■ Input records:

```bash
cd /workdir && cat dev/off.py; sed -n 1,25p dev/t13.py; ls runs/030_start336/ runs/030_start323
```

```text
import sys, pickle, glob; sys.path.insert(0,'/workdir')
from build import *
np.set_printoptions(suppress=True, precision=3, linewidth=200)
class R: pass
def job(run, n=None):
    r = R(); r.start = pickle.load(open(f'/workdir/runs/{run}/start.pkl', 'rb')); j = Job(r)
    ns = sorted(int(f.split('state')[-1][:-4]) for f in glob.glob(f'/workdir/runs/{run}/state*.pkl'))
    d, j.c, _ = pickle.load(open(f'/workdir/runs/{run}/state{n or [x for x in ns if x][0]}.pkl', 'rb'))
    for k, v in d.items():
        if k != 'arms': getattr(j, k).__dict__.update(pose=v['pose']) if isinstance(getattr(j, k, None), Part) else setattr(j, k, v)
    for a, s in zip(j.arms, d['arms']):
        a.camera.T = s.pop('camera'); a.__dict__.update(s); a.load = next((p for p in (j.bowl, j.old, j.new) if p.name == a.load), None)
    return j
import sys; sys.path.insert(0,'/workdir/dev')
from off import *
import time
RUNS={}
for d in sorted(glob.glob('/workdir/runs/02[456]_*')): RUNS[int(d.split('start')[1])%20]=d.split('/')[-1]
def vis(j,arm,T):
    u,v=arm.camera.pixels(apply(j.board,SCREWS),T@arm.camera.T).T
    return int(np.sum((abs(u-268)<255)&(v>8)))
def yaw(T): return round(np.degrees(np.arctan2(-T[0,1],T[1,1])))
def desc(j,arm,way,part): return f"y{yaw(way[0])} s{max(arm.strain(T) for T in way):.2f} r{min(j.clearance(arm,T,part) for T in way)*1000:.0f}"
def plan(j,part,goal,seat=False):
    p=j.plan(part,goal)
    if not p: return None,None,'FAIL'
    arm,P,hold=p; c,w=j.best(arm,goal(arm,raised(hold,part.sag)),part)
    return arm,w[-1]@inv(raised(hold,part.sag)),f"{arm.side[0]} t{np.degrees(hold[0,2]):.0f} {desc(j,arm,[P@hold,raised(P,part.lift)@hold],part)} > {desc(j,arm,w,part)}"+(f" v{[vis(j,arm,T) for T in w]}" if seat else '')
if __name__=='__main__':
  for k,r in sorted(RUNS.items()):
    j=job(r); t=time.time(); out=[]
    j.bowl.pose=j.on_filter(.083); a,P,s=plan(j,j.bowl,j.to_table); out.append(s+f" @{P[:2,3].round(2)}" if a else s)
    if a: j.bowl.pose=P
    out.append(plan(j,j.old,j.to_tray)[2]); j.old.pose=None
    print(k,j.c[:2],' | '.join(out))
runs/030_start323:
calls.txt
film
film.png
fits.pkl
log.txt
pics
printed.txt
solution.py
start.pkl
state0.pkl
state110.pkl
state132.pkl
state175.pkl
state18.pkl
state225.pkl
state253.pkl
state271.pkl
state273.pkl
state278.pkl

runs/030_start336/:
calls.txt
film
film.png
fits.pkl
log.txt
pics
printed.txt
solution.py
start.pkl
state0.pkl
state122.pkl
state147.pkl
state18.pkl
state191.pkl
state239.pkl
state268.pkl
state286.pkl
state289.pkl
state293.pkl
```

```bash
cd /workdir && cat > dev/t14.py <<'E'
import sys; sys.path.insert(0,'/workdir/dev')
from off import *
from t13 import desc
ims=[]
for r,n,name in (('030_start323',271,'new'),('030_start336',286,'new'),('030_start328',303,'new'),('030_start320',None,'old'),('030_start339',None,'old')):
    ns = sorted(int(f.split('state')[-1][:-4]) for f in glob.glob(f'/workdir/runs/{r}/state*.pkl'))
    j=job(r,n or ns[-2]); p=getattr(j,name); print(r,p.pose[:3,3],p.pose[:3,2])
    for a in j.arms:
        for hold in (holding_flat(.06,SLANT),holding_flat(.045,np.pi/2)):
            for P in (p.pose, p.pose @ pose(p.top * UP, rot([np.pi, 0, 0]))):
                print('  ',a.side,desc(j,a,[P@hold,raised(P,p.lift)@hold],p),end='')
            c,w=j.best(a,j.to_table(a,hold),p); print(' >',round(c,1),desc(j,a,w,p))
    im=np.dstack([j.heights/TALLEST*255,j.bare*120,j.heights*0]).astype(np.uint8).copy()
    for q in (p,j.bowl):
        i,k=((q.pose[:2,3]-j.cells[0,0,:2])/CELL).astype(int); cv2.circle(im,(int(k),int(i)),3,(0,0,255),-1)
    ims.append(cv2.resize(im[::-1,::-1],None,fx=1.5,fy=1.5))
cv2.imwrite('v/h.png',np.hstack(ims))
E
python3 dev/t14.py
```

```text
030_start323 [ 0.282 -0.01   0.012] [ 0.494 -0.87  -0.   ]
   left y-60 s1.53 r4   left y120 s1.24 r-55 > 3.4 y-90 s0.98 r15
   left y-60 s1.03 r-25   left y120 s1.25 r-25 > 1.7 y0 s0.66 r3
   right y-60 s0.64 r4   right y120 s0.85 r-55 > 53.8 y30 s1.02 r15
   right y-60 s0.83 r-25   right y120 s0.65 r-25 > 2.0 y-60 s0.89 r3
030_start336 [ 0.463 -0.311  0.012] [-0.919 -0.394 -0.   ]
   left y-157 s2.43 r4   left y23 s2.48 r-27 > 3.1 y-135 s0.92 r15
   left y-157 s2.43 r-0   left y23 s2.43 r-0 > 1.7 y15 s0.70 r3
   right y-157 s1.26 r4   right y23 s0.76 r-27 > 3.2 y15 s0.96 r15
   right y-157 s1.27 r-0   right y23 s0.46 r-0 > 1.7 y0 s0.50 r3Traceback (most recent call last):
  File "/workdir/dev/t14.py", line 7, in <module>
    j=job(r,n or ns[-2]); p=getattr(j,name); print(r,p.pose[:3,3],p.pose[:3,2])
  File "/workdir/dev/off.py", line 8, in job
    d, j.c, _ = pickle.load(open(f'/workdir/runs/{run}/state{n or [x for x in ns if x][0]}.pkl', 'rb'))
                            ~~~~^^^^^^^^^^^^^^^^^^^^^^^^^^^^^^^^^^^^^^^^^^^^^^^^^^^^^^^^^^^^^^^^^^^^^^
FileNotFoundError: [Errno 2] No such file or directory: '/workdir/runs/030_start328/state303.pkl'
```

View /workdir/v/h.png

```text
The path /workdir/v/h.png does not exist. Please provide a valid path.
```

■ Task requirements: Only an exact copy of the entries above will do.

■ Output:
```bash
cd /workdir && cat dev/off.py; sed -n 1,25p dev/t13.py; ls runs/030_start336/ runs/030_start323
```

```text
import sys, pickle, glob; sys.path.insert(0,'/workdir')
from build import *
np.set_printoptions(suppress=True, precision=3, linewidth=200)
class R: pass
def job(run, n=None):
    r = R(); r.start = pickle.load(open(f'/workdir/runs/{run}/start.pkl', 'rb')); j = Job(r)
    ns = sorted(int(f.split('state')[-1][:-4]) for f in glob.glob(f'/workdir/runs/{run}/state*.pkl'))
    d, j.c, _ = pickle.load(open(f'/workdir/runs/{run}/state{n or [x for x in ns if x][0]}.pkl', 'rb'))
    for k, v in d.items():
        if k != 'arms': getattr(j, k).__dict__.update(pose=v['pose']) if isinstance(getattr(j, k, None), Part) else setattr(j, k, v)
    for a, s in zip(j.arms, d['arms']):
        a.camera.T = s.pop('camera'); a.__dict__.update(s); a.load = next((p for p in (j.bowl, j.old, j.new) if p.name == a.load), None)
    return j
import sys; sys.path.insert(0,'/workdir/dev')
from off import *
import time
RUNS={}
for d in sorted(glob.glob('/workdir/runs/02[456]_*')): RUNS[int(d.split('start')[1])%20]=d.split('/')[-1]
def vis(j,arm,T):
    u,v=arm.camera.pixels(apply(j.board,SCREWS),T@arm.camera.T).T
    return int(np.sum((abs(u-268)<255)&(v>8)))
def yaw(T): return round(np.degrees(np.arctan2(-T[0,1],T[1,1])))
def desc(j,arm,way,part): return f"y{yaw(way[0])} s{max(arm.strain(T) for T in way):.2f} r{min(j.clearance(arm,T,part) for T in way)*1000:.0f}"
def plan(j,part,goal,seat=False):
    p=j.plan(part,goal)
    if not p: return None,None,'FAIL'
    arm,P,hold=p; c,w=j.best(arm,goal(arm,raised(hold,part.sag)),part)
    return arm,w[-1]@inv(raised(hold,part.sag)),f"{arm.side[0]} t{np.degrees(hold[0,2]):.0f} {desc(j,arm,[P@hold,raised(P,part.lift)@hold],part)} > {desc(j,arm,w,part)}"+(f" v{[vis(j,arm,T) for T in w]}" if seat else '')
if __name__=='__main__':
  for k,r in sorted(RUNS.items()):
    j=job(r); t=time.time(); out=[]
    j.bowl.pose=j.on_filter(.083); a,P,s=plan(j,j.bowl,j.to_table); out.append(s+f" @{P[:2,3].round(2)}" if a else s)
    if a: j.bowl.pose=P
    out.append(plan(j,j.old,j.to_tray)[2]); j.old.pose=None
    print(k,j.c[:2],' | '.join(out))
runs/030_start323:
calls.txt
film
film.png
fits.pkl
log.txt
pics
printed.txt
solution.py
start.pkl
state0.pkl
state110.pkl
state132.pkl
state175.pkl
state18.pkl
state225.pkl
state253.pkl
state271.pkl
state273.pkl
state278.pkl

runs/030_start336/:
calls.txt
film
film.png
fits.pkl
log.txt
pics
printed.txt
solution.py
start.pkl
state0.pkl
state122.pkl
state147.pkl
state18.pkl
state191.pkl
state239.pkl
state268.pkl
state286.pkl
state289.pkl
state293.pkl
```

```bash
cd /workdir && cat > dev/t14.py <<'E'
import sys; sys.path.insert(0,'/workdir/dev')
from off import *
from t13 import desc
ims=[]
for r,n,name in (('030_start323',271,'new'),('030_start336',286,'new'),('030_start328',303,'new'),('030_start320',None,'old'),('030_start339',None,'old')):
    ns = sorted(int(f.split('state')[-1][:-4]) for f in glob.glob(f'/workdir/runs/{r}/state*.pkl'))
    j=job(r,n or ns[-2]); p=getattr(j,name); print(r,p.pose[:3,3],p.pose[:3,2])
    for a in j.arms:
        for hold in (holding_flat(.06,SLANT),holding_flat(.045,np.pi/2)):
            for P in (p.pose, p.pose @ pose(p.top * UP, rot([np.pi, 0, 0]))):
                print('  ',a.side,desc(j,a,[P@hold,raised(P,p.lift)@hold],p),end='')
            c,w=j.best(a,j.to_table(a,hold),p); print(' >',round(c,1),desc(j,a,w,p))
    im=np.dstack([j.heights/TALLEST*255,j.bare*120,j.heights*0]).astype(np.uint8).copy()
    for q in (p,j.bowl):
        i,k=((q.pose[:2,3]-j.cells[0,0,:2])/CELL).astype(int); cv2.circle(im,(int(k),int(i)),3,(0,0,255),-1)
    ims.append(cv2.resize(im[::-1,::-1],None,fx=1.5,fy=1.5))
cv2.imwrite('v/h.png',np.hstack(ims))
E
python3 dev/t14.py
```

```text
030_start323 [ 0.282 -0.01   0.012] [ 0.494 -0.87  -0.   ]
   left y-60 s1.53 r4   left y120 s1.24 r-55 > 3.4 y-90 s0.98 r15
   left y-60 s1.03 r-25   left y120 s1.25 r-25 > 1.7 y0 s0.66 r3
   right y-60 s0.64 r4   right y120 s0.85 r-55 > 53.8 y30 s1.02 r15
   right y-60 s0.83 r-25   right y120 s0.65 r-25 > 2.0 y-60 s0.89 r3
030_start336 [ 0.463 -0.311  0.012] [-0.919 -0.394 -0.   ]
   left y-157 s2.43 r4   left y23 s2.48 r-27 > 3.1 y-135 s0.92 r15
   left y-157 s2.43 r-0   left y23 s2.43 r-0 > 1.7 y15 s0.70 r3
   right y-157 s1.26 r4   right y23 s0.76 r-27 > 3.2 y15 s0.96 r15
   right y-157 s1.27 r-0   right y23 s0.46 r-0 > 1.7 y0 s0.50 r3Traceback (most recent call last):
  File "/workdir/dev/t14.py", line 7, in <module>
    j=job(r,n or ns[-2]); p=getattr(j,name); print(r,p.pose[:3,3],p.pose[:3,2])
  File "/workdir/dev/off.py", line 8, in job
    d, j.c, _ = pickle.load(open(f'/workdir/runs/{run}/state{n or [x for x in ns if x][0]}.pkl', 'rb'))
                            ~~~~^^^^^^^^^^^^^^^^^^^^^^^^^^^^^^^^^^^^^^^^^^^^^^^^^^^^^^^^^^^^^^^^^^^^^^
FileNotFoundError: [Errno 2] No such file or directory: '/workdir/runs/030_start328/state303.pkl'
```

View /workdir/v/h.png

```text
The path /workdir/v/h.png does not exist. Please provide a valid path.
```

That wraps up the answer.